La troupe de la Comédie Française était au Parvis mardi et mercredi pour présenter « Le Misanthrope ». Après le succès du Menteur l’année dernière, on se précipite au Parvis. On pense déjà à tout ce que le théâtre a de classique, en particulier quand c’est la maison de Molière qui reprend une de ses pièces majeures. Et en effet, on retrouve les alexandrins et les costumes XVIIème siècle. Mais le classicisme s’arrête la ! Et c’est parti pour 3h d’un misanthrope hors normes.
Thierry Hancisse joue avec fureur cet « Atrabilaire amoureux ». Il se refuse à toute compromission avec les mesquineries et hypocrisies du genre humain et il est en même temps amoureux de la frivole Célimène, interprétée par Marie-Sophie Ferdane. Il s’enfonce continûment dans cette contradiction pendant les 3 premiers actes. Et le spectateur avec lui… Car c’est assez déroutant ! La scène parait surréaliste : Alceste erre, écrasé par le poids de ses incohérences, les petits marquis en font des tonnes, Arsinoé la prude ressemble à une vamp et Célimène dit son texte comme du rap. On en perd le fil, ballottés par ces mouvements incessants, par ces cris, par un jeu haché.

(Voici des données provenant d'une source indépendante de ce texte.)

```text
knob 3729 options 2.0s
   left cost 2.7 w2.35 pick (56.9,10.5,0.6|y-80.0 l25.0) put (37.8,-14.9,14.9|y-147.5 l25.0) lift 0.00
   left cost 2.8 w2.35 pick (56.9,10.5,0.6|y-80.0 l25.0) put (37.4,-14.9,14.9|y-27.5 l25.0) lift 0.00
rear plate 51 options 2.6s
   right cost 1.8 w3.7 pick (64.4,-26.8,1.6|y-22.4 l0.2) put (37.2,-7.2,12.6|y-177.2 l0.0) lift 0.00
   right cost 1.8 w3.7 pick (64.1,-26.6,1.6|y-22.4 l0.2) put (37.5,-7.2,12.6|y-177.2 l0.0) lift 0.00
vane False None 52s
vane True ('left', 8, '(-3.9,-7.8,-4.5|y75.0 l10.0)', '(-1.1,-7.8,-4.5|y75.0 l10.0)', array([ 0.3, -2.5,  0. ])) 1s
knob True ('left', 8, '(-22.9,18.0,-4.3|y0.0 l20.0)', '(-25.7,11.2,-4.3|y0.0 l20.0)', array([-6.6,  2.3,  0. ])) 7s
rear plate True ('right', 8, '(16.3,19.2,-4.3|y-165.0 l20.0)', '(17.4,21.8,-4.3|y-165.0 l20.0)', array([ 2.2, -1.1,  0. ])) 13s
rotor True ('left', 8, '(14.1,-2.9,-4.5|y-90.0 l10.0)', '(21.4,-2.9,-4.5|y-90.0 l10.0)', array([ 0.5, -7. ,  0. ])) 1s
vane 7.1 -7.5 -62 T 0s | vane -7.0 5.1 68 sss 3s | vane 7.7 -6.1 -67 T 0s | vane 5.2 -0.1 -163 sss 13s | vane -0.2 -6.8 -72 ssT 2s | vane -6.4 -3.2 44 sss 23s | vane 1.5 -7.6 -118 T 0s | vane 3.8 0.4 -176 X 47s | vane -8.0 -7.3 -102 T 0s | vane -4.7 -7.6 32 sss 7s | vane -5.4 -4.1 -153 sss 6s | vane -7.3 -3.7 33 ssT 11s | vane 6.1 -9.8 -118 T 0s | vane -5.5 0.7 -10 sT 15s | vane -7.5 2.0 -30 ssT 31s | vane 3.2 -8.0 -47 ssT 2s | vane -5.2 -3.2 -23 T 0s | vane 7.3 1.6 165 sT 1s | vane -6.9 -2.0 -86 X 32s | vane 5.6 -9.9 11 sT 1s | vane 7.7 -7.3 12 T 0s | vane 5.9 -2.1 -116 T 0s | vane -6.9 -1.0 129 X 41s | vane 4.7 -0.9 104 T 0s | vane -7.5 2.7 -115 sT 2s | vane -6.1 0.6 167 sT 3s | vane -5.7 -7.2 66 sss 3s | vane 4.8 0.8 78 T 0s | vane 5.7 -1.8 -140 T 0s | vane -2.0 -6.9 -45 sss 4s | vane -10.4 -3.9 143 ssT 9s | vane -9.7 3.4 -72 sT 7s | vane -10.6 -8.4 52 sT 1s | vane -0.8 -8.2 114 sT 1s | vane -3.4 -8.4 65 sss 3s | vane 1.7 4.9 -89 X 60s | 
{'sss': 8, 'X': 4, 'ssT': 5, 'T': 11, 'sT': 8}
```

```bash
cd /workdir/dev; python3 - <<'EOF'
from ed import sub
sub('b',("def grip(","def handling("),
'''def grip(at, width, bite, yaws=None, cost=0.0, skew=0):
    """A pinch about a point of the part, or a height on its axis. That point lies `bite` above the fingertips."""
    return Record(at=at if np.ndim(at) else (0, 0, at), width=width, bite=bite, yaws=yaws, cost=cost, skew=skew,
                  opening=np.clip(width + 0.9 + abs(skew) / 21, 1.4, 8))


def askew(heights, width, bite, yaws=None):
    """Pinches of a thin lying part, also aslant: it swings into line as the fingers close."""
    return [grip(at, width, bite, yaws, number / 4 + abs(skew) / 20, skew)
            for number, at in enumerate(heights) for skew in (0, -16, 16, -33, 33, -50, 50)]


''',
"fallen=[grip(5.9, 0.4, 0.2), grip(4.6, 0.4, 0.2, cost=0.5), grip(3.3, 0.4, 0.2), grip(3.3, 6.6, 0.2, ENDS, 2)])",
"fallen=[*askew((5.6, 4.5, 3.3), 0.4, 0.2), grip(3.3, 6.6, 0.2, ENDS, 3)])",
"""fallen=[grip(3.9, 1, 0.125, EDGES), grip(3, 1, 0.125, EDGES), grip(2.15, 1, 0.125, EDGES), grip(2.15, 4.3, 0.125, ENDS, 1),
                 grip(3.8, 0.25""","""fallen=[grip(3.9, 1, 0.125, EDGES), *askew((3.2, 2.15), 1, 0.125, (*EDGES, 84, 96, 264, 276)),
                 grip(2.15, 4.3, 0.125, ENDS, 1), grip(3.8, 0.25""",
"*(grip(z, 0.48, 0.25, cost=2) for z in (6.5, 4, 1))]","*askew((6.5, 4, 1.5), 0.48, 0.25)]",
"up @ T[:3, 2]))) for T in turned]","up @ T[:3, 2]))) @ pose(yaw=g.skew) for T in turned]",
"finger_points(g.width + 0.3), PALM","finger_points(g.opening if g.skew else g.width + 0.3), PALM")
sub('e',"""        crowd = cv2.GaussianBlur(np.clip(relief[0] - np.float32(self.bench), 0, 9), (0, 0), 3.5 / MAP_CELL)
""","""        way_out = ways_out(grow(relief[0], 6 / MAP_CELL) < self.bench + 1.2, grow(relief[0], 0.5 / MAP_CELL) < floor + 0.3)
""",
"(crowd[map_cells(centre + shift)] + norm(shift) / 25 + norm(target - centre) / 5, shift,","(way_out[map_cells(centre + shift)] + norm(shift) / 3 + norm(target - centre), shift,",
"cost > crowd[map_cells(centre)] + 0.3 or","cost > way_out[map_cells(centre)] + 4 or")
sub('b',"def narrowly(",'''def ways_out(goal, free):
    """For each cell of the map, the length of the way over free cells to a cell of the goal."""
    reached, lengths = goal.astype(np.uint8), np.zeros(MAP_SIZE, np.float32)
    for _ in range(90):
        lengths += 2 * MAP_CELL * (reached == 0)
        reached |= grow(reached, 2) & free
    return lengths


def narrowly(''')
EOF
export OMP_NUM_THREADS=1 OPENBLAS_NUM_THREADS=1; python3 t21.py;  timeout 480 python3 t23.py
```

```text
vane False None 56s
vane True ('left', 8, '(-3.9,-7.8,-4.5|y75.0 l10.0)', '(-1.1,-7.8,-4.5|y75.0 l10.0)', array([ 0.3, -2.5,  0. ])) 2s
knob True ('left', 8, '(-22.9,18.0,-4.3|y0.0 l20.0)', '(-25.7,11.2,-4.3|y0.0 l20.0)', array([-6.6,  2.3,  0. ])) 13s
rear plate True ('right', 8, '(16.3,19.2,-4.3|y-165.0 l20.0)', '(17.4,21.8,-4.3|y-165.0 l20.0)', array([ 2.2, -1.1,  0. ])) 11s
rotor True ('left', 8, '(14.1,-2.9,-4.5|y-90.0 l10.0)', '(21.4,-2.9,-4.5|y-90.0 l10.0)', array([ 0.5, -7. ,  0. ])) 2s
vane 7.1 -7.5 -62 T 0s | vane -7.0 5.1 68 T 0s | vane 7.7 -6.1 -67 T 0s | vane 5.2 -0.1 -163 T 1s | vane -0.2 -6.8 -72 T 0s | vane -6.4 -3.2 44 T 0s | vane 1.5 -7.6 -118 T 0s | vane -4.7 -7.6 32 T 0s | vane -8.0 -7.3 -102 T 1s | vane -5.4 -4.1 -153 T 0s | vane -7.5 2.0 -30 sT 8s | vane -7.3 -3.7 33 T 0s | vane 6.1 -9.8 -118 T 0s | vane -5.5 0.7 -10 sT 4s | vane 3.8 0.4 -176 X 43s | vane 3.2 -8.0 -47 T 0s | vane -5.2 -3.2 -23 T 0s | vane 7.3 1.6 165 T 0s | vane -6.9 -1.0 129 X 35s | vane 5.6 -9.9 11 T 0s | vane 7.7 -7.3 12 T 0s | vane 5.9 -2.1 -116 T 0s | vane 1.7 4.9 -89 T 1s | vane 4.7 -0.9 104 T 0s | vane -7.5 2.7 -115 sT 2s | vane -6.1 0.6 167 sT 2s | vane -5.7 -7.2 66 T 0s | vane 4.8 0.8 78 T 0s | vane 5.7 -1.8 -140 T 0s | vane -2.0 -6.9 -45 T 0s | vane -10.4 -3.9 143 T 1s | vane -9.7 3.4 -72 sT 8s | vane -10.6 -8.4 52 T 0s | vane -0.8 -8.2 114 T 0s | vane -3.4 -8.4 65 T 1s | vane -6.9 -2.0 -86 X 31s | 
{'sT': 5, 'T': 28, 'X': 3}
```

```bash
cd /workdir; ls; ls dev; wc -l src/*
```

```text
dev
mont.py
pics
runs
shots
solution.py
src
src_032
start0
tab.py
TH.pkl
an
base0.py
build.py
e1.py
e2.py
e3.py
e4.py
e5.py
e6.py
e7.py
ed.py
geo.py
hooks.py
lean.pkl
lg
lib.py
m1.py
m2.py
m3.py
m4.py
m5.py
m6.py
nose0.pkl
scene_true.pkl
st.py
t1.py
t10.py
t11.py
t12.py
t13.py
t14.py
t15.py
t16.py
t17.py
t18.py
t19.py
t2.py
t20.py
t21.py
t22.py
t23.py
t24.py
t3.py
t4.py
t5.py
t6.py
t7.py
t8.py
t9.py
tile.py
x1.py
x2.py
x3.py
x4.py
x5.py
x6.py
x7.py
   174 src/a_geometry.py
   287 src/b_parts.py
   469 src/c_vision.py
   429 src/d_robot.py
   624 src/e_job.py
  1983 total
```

On comprend mal ce qui reste de désirable à cet Alceste qui se traîne comme une épave, aux yeux de Célimène. Bref, à l’entracte, les spectateurs discutent, s’interrogent, quelques uns jettent l’éponge.
On comprend après la reprise qu’ils ont eu tort ! Dès le début du 4e acte, la formule commence à fonctionner et chacun trouve sa place. La mise en scène résolument contemporaine de l’Allemand Lukas Hemleb, prend alors tout son sens. En voulant « épurer la pièce de tous les a priori qui lui collent à la peau », il tend à faire ressortir ce qu’il y a de plus humain dans les personnages d’Alceste et de Célimène. La pièce devient plus intemporelle et universelle, cette approche bien particulière tonifie le texte. Il trouve une profondeur qui ressemble au jeu de transparence des toiles tendues du décor. Alceste finit par se perdre dans les limbes, Célimène disparaît, et le spectateur sort rassuré, récompensé de ses deux premières heures de doute.